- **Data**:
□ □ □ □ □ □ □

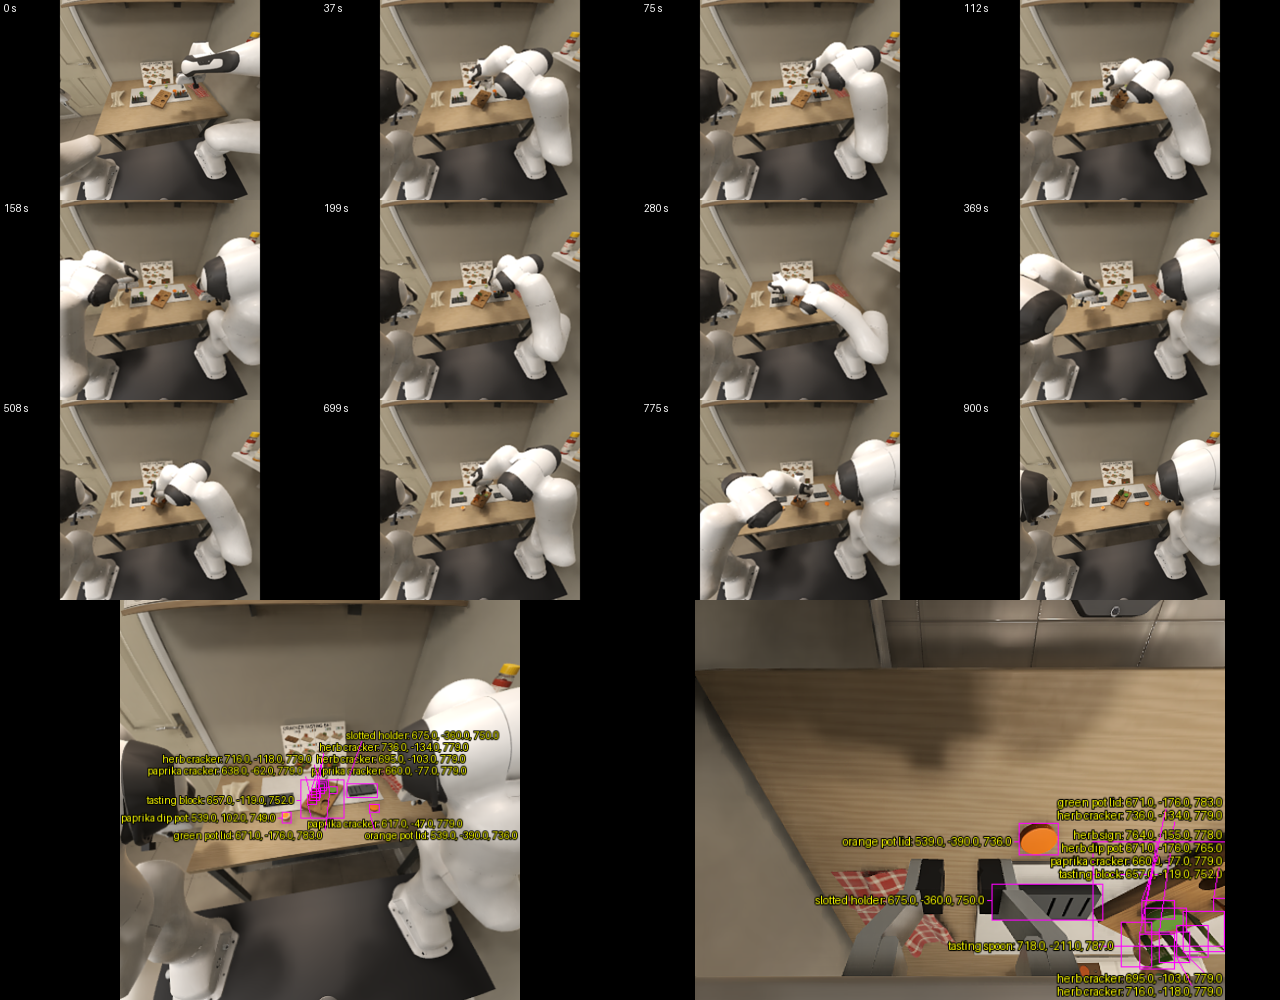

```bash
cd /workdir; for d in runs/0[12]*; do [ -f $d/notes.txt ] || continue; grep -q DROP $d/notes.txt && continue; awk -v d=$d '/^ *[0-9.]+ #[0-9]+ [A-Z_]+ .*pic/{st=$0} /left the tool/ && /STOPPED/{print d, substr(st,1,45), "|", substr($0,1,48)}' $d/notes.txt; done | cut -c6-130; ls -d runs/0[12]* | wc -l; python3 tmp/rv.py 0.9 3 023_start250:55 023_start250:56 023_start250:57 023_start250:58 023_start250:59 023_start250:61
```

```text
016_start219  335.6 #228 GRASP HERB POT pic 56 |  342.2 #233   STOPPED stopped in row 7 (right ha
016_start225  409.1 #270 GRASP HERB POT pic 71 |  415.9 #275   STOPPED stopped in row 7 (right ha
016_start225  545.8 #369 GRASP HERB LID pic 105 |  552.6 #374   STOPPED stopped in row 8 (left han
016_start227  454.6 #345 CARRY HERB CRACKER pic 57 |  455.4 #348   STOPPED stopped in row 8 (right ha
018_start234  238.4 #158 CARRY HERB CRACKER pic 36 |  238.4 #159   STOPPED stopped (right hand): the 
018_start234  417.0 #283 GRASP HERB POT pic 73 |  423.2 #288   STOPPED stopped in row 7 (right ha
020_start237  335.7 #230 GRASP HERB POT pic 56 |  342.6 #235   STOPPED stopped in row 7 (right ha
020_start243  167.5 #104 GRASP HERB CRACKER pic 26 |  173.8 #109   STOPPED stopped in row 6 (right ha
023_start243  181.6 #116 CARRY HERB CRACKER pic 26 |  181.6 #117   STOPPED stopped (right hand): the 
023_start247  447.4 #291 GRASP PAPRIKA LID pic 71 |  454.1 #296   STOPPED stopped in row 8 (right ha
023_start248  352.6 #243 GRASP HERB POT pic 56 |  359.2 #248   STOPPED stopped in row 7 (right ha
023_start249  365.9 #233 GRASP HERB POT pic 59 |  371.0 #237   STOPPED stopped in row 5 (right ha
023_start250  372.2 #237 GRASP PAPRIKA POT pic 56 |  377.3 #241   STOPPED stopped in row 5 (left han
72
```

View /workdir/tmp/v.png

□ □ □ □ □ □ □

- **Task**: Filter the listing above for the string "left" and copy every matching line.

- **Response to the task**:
cd /workdir; for d in runs/0[12]*; do [ -f $d/notes.txt ] || continue; grep -q DROP $d/notes.txt && continue; awk -v d=$d '/^ *[0-9.]+ #[0-9]+ [A-Z_]+ .*pic/{st=$0} /left the tool/ && /STOPPED/{print d, substr(st,1,45), "|", substr($0,1,48)}' $d/notes.txt; done | cut -c6-130; ls -d runs/0[12]* | wc -l; python3 tmp/rv.py 0.9 3 023_start250:55 023_start250:56 023_start250:57 023_start250:58 023_start250:59 023_start250:61
016_start225  545.8 #369 GRASP HERB LID pic 105 |  552.6 #374   STOPPED stopped in row 8 (left han
023_start250  372.2 #237 GRASP PAPRIKA POT pic 56 |  377.3 #241   STOPPED stopped in row 5 (left han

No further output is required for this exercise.